CSA & lutte contre les fausses informations : quel bilan ?

dans Michel Larive, Nos parlementaires

Commission des affaires culturelles – Interpellation de Roch-Olivier Maistre, président du CSA (Conseil Supérieur de l’Audiovisuel).

 » A l’automne dernier, le Parlement a voté deux propositions de lois visant à lutter contre les fausses informations. Ces textes ont considérablement renforcé les pouvoirs du Conseil Supérieur de l’Audiovisuel.

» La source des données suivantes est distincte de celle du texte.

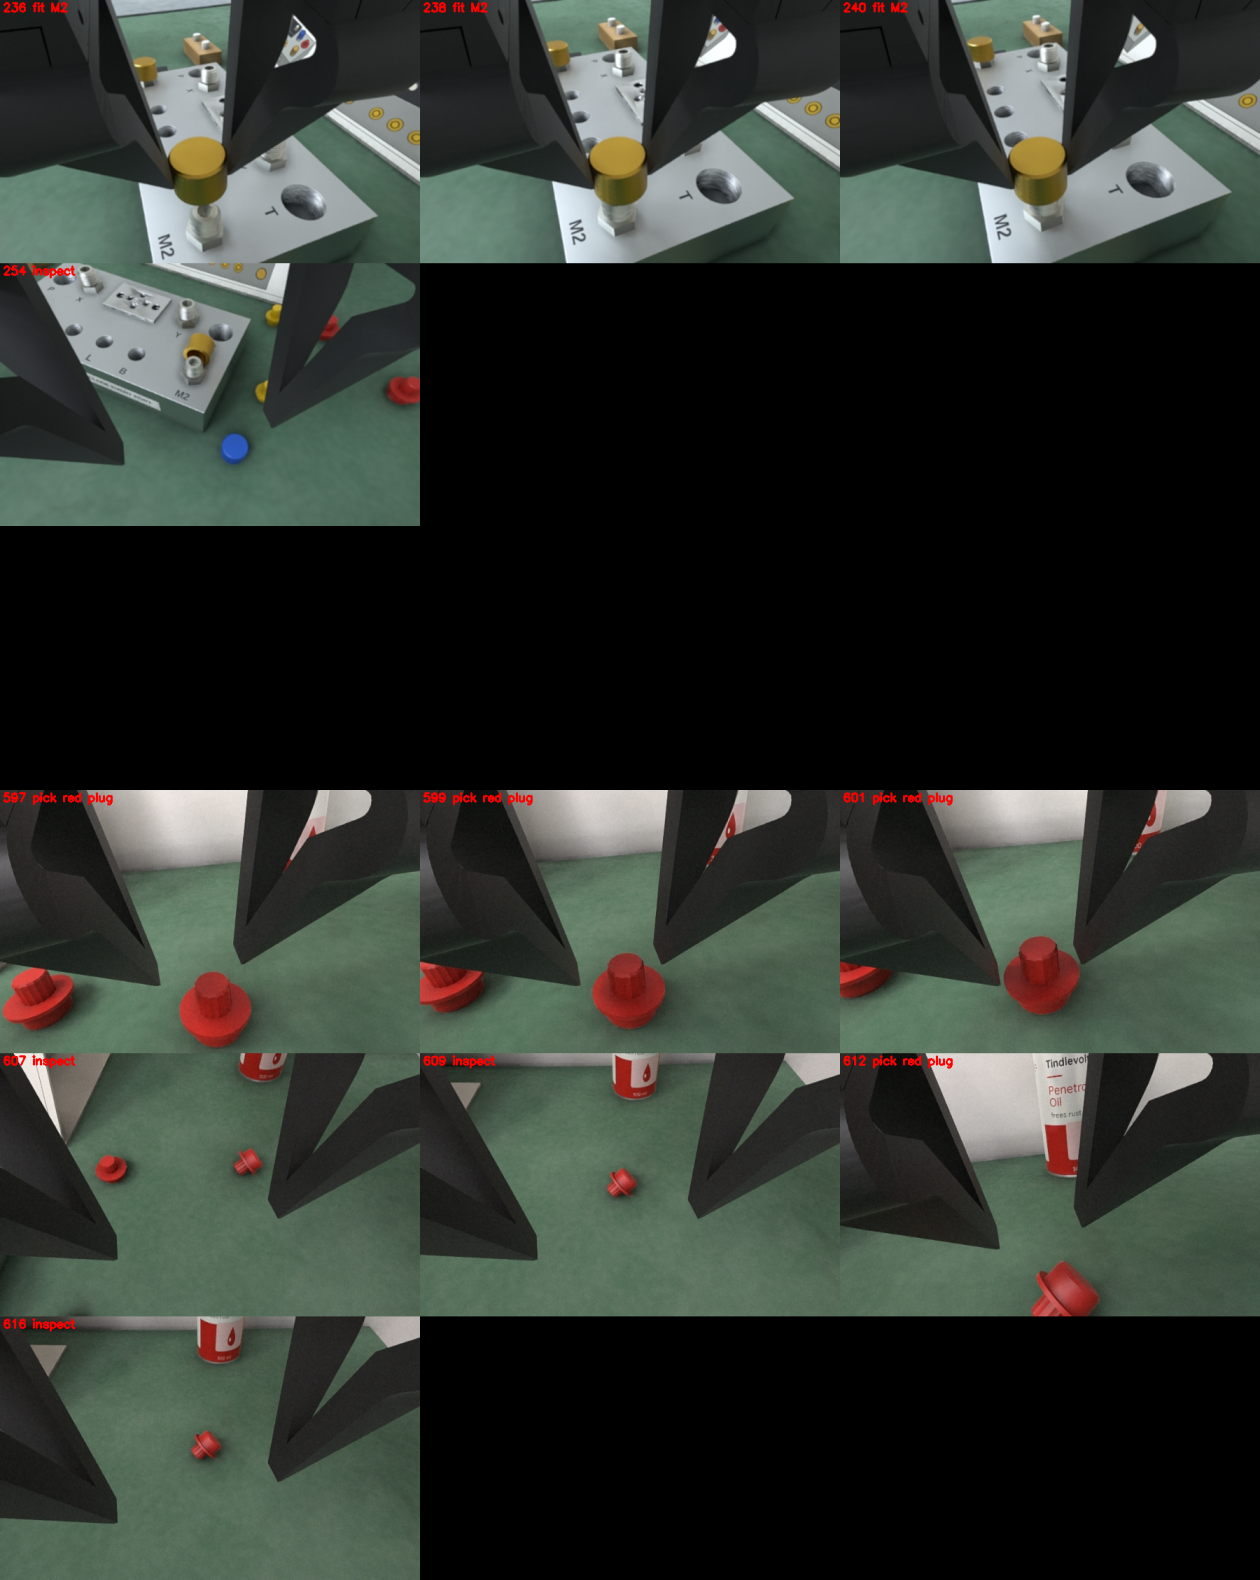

Désormais, vous pouvez suspendre ou mettre fin à une diffusion de services de télévision contrôlés par un État étranger, en période électorale, ou de tout temps, si cette interdiction répond à une nécessité d’ordre public. 
Vous avez le pouvoir de refuser un conventionnement à une chaîne, quand la diffusion du service de radio ou de télévision comporte un risque grave d’atteinte à la dignité́ de la personne humaine, à la liberté́ et à la propriété́ d’autrui, au caractère pluraliste de l’expression des courants de pensée et d’opinion, à la protection de l’enfance et de l’adolescence, à la sauvegarde de l’ordre public ou aux besoins de la défense nationale et aux intérêts fondamentaux de la Nation.
Ces textes vous attribuent également une nouvelle prérogative de suspension d’un média qui porte atteinte aux intérêts fondamentaux de la Nation, ou participe à une entreprise de déstabilisation, en période électorale – 3 mois avant le scrutin – et pré-électorale. 

Dorénavant, le CSA contribue également à la lutte contre les fausses informations, en adressant aux plateformes des recommandations.
Lors de l’étude de ces propositions de loi, j’ai manifesté mon opposition, considérant que ces nouvelles prérogatives vous dotent d’un pouvoir exorbitant, et dénonçant le processus de judiciarisation de vos compétences.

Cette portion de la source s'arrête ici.